The warm lie Wednesday November 25, 2009, 0 comments

First, let me state emphatically that I have always been an ‘environmentalist’.

The reason that’s in quotes is because that word has, like so many other good words, been co-opted and twisted and bent to mean something different than it should. To me, environmentalism has always been about intelligent, efficient use of resources and intelligent, elegant solutions to the waste produced by modern industry.

But that’s not what it means any more. Now environmentalism is about being anti-government, anti-economy, ant-establishment, anti-global-warming, anti- all sorts of things. Even meat! Environmentalism has become about being against other things, not for the environment. About shaming people into approved behaviour, and shaming them out of behaviour that isn’t. Sounds like religion to me.

But of all of it, the whole thing, it’s the global warming thing that’s been getting to me the most lately.

While I agree (who other than an oil man wouldn’t?) that we should be making more efficient cars, making more efficient use of and investment in public transit, and doing out best not to waste energy, I do not believe we should be doing these things to ward off global warming. I think we should be doing them because it’s the smart thing to do. The more efficient we are, the lower our energy costs are. Hell, my kind of environmentalism isn’t anti-economy, it’s capitalism at work.

But back to the global warming thing.

I don’t really believe in it. I don’t believe in the ‘hockey stick’ graphs that the major media outlets have been trotting out for decades. I think the science behind such charts smells bad. There’s too much politics tied up in it. One need look no further than the fact that the face of the anti-global-warming resistance is a former Vice President of the United States.
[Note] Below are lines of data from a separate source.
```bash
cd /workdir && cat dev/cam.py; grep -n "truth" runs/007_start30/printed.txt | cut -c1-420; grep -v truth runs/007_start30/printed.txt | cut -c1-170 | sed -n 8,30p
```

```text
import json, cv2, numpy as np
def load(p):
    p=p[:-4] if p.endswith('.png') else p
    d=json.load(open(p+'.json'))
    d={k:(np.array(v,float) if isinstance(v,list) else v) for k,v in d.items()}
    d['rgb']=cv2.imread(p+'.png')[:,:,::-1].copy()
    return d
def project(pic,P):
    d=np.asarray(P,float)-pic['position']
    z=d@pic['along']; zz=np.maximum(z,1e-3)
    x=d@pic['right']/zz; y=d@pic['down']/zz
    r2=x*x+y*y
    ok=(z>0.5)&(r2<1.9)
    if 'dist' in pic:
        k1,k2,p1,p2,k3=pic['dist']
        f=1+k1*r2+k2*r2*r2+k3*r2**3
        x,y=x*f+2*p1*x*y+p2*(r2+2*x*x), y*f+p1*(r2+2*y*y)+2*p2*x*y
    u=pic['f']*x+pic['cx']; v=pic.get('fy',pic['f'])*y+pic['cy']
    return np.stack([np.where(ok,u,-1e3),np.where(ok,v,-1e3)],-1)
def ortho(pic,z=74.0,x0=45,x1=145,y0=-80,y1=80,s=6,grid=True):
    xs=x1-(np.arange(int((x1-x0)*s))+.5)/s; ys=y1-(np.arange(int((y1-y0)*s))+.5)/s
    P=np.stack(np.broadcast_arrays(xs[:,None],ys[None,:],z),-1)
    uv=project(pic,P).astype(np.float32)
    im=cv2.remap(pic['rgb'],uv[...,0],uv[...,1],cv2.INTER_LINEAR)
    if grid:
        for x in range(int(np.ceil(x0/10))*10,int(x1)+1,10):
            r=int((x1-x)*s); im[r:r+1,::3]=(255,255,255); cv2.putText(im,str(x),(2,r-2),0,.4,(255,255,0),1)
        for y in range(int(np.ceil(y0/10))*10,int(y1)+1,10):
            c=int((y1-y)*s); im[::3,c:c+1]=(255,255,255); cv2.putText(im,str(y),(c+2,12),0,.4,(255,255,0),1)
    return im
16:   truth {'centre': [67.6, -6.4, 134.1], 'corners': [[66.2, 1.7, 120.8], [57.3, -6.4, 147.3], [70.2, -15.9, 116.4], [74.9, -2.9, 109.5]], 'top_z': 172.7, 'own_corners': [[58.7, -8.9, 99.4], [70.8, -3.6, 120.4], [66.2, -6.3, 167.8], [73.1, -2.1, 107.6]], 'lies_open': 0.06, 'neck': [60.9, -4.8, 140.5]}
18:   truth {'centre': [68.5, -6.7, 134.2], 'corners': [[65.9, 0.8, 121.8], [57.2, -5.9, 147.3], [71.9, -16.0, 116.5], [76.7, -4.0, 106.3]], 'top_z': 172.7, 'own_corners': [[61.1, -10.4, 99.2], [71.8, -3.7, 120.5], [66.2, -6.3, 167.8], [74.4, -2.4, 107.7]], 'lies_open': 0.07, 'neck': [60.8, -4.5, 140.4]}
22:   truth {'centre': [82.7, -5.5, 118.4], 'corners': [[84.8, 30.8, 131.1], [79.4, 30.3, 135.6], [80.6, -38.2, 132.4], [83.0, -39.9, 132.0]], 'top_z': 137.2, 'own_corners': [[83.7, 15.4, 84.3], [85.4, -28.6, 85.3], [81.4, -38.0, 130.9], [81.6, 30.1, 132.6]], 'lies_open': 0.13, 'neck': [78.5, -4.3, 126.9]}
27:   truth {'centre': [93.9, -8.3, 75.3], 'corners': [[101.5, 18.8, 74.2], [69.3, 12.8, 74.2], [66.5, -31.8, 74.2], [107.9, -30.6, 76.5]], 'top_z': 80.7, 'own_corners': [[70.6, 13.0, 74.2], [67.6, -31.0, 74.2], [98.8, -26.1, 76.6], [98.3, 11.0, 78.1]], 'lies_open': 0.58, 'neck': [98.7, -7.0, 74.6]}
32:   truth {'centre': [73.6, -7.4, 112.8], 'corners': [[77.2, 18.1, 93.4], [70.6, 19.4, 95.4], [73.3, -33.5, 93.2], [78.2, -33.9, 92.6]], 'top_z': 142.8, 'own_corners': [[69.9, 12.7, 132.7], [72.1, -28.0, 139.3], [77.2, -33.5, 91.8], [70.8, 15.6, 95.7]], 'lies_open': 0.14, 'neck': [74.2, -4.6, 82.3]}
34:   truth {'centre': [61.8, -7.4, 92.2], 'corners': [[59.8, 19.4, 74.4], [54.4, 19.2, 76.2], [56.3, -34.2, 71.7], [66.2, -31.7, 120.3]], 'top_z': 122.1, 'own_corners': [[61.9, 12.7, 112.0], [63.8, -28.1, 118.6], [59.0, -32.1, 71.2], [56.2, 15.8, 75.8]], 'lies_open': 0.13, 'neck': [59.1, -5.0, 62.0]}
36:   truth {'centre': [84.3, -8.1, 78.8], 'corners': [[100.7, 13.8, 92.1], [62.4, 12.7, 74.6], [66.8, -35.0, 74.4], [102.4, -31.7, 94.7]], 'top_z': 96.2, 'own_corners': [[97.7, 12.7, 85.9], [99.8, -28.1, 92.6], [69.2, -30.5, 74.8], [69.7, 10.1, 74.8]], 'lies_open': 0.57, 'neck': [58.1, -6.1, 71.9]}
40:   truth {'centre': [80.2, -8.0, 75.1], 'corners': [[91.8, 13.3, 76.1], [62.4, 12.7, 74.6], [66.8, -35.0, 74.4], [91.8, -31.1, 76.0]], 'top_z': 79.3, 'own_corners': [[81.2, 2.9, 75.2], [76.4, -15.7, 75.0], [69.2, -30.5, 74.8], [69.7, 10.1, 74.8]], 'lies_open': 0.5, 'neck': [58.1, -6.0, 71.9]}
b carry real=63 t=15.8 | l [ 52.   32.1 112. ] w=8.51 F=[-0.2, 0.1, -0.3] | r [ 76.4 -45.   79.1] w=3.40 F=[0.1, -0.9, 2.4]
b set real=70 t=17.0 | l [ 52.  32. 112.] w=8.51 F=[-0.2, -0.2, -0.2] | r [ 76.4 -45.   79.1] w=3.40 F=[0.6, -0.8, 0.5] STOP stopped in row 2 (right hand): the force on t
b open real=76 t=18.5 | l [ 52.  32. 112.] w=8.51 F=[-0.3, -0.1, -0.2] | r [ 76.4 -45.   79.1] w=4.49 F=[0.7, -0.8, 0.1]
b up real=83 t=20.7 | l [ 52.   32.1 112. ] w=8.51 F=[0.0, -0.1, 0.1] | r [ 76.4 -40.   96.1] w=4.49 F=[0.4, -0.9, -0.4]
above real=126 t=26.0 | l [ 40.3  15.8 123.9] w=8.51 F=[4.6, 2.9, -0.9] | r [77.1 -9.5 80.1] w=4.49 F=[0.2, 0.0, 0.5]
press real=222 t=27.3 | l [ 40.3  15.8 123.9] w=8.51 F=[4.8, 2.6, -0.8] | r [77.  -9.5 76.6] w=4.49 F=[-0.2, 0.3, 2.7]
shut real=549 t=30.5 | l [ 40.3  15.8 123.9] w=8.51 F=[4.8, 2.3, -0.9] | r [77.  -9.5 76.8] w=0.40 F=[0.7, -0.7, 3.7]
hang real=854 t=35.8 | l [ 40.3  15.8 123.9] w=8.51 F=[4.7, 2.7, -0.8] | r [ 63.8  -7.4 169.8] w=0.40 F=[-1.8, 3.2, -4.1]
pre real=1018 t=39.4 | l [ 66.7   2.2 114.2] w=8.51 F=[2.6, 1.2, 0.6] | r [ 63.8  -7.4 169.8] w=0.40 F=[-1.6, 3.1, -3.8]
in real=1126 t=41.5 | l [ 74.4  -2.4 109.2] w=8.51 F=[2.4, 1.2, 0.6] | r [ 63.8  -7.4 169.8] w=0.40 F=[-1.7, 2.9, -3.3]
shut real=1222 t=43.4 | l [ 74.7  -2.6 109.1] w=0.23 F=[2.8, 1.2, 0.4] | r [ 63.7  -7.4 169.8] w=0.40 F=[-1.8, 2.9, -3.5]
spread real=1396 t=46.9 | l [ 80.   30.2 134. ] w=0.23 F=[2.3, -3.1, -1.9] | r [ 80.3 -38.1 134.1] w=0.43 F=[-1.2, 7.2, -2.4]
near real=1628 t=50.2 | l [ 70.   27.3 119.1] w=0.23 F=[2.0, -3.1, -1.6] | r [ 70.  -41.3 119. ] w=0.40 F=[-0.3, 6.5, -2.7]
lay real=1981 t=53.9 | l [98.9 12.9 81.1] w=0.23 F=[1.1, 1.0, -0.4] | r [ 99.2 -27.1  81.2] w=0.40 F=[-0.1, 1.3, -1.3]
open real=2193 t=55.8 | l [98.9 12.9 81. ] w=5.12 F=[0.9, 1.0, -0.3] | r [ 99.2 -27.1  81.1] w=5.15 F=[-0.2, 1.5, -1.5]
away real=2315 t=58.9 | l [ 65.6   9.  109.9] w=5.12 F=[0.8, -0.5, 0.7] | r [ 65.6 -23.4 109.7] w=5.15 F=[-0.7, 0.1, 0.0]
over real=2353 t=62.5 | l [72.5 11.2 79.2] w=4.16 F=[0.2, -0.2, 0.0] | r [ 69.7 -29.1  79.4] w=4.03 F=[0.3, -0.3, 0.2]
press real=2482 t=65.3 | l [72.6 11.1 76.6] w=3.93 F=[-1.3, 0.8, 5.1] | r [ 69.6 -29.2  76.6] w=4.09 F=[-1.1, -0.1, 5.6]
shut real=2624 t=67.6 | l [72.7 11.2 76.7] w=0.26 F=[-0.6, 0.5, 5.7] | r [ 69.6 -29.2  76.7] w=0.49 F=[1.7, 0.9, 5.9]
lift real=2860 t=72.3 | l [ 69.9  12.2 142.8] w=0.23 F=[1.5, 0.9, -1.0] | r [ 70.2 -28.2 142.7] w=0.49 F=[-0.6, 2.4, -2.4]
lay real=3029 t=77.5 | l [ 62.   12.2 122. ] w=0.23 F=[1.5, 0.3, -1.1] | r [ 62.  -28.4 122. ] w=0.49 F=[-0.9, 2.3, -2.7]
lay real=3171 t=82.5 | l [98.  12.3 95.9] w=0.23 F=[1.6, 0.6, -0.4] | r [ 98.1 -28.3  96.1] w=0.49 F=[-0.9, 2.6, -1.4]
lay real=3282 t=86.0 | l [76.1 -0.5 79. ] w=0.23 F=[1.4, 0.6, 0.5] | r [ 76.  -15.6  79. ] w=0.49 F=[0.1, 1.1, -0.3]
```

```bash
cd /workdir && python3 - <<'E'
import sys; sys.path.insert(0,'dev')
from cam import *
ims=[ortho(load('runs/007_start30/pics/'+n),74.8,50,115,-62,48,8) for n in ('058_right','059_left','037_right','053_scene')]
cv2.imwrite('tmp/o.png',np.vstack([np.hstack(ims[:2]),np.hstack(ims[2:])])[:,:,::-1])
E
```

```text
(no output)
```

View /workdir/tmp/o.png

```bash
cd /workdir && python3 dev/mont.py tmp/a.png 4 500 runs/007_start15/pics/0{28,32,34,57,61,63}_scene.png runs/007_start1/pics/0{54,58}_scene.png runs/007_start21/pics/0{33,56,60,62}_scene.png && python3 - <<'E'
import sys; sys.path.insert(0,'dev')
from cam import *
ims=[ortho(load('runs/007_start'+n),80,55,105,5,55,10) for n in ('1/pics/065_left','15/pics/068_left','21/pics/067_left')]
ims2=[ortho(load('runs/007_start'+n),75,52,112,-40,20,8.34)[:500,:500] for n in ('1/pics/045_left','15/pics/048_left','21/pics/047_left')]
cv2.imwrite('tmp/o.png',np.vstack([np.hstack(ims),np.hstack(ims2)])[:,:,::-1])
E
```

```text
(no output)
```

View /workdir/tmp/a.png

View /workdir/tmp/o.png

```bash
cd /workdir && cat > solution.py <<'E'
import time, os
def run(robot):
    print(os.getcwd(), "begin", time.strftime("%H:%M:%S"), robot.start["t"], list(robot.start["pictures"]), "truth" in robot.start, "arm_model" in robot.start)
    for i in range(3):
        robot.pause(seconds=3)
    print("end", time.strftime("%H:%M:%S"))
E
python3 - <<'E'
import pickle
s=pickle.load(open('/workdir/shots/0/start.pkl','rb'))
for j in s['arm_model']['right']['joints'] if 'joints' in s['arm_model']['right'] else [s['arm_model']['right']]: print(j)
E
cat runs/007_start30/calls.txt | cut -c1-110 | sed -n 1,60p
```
I was somewhat vindicated recently when it came to light that the science that’s been supporting this wholesale attack on the phantom menace of global warming has been seriously cooked. I don’t find myself surprised. Like I said, I’ve always believed it smelled a bit funny.

While I can, like many others, point out the extremely hot summers we had from the mid-1990s till the mid 2000s as anecdotal evidence of global warming and have Al Gore and his army nod emphatically at my astuteness, if I were to point out the last two summers and winters in this area which have been colder than any I remember in my life, they’ll just say its an aberration, and that the trend is still up, up, up! One has only look at the hockey stick graph to see it, right? Forget that rubbish some scientists have been saying about solar activity. No way could changes in the output of the sun have any effect on the temperature of the earth! Their science is wrong!

How about this? Instead of lying and destroying credibility for what could be a pretty good movement, if only it weren’t becoming the next big religion, how about we just put the science out there, the measurable facts, and let people make informed decisions. Why lie?

It’s laughable that a spike in oil prices last year did more to finally put fuel efficient cars on the road than four decades of evangelizing about global warming by bearded hippies and overfed ex-politicians and bad scientists. That’s because people react locally. Hit them in the wallet, and they’ll change their consumption patterns to minimize the impact. If you want people to use less gas, make gas more expensive. See? It worked!

I am completely behind the message, if that message is that we have to make more efficient use of our non-renewable resources before we run out of them. Yes, we need to get more sustainable energy production going, and yes, we have to compensate for any reduction in production due to responsible practices by increasing efficiency and using less to do more.

But you know what? That’s just sound economics. It doesn’t have to be sold to us with a big lie.